Scarborough resident Richard White remembers the 2021 outage affecting him, but said he didn’t consider switching providers at the time.
“I figured it was a one-time thing,” he said. “I didn’t think it would happen again.”
But after the Friday outage, he too has decided to look at other providers.
Whether customers stay or go, Rogers is also dealing with the issue of compensation.
While it now says it will offer credits equivalent to five days of service, earlier tweets from Rogers’ official Twitter account indicated to angry customers that it would offer two days’ credit.
Based on that amount, the company could pay out more than $76 million in credits, National Bank telecom analyst Adam Shine wrote in a report Tuesday, suggesting the five days of credit will cost Rogers significantly more.

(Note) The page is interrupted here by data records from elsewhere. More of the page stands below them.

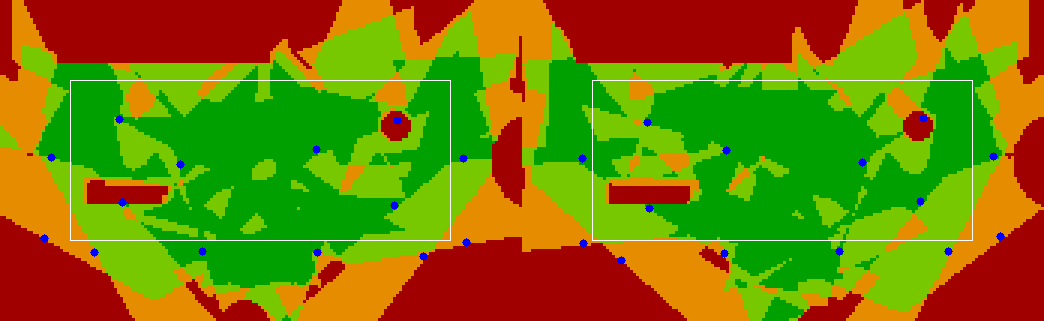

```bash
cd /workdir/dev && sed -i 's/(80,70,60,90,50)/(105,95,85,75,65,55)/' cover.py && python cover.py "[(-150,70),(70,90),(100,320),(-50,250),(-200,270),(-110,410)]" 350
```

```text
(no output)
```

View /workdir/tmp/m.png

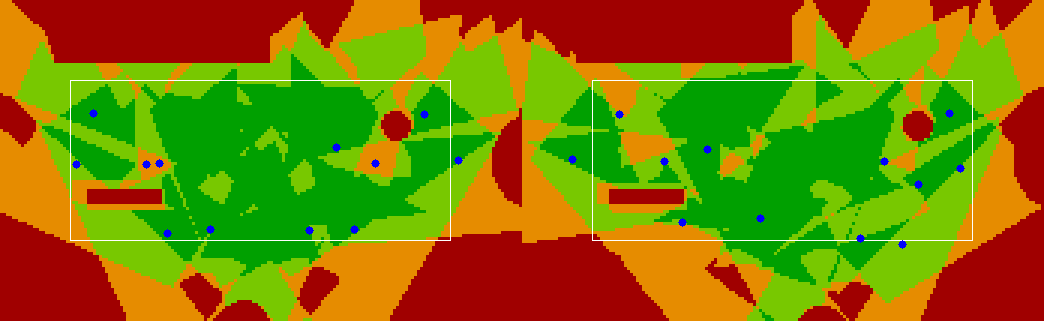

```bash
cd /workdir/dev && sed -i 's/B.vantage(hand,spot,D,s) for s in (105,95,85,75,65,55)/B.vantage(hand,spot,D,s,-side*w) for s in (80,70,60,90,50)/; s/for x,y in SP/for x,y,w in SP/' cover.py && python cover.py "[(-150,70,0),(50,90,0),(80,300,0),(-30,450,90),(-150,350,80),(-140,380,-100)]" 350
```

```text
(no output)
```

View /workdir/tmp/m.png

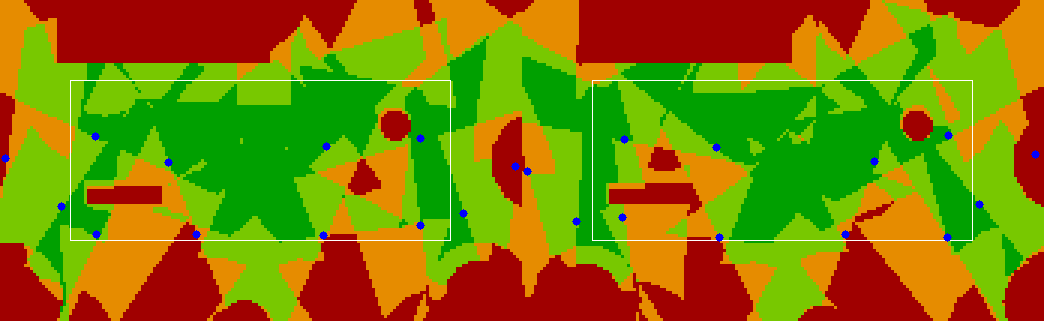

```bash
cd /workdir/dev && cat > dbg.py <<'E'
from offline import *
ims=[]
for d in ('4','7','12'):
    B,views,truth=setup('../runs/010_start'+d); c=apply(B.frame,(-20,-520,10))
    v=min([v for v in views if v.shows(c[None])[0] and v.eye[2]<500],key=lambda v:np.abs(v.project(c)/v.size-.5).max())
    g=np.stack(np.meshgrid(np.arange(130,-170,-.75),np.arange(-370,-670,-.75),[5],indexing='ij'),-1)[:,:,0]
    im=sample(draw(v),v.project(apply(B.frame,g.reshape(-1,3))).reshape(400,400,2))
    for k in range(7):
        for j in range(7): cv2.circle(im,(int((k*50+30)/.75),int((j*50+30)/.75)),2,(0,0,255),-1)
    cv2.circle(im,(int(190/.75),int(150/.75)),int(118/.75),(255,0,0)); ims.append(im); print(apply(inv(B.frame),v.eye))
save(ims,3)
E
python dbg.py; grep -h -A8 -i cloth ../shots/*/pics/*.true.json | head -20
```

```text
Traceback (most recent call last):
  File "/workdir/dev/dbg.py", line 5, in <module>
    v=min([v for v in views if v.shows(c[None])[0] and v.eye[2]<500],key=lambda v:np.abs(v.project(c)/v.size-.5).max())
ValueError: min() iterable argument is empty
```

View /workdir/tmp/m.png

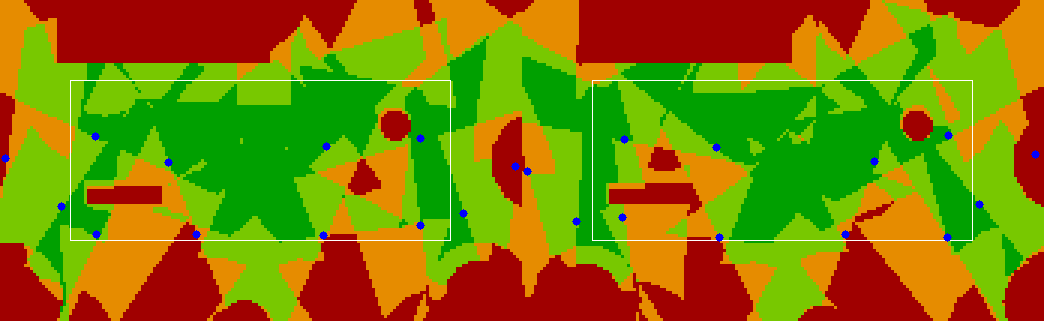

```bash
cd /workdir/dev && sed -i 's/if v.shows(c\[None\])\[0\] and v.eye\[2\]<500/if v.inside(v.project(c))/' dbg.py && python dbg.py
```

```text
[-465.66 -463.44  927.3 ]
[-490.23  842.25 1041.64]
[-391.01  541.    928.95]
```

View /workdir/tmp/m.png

Shine said there will likely be other costs to settle lawsuits and also spending to retain customers who plan to leave. He said some subscribers are also likely to “unbundle” their services, splitting up their wireless and home internet between different companies for example, to minimize the fallout from future outages.
On Monday, a law firm in Quebec filed a proposed class-action lawsuit against Rogers, claiming damages of up to $400 per customer. The case has not been authorized by a court and none of the claims have been proven.
But while not everyone will up and leave their Rogers contracts this week, Soberman thinks that over time the impact of the outage on Rogers’ image will be clear. For people whose contracts are ending, or who are signing up for a new service, the memory of the outage may sway their decisions, he said.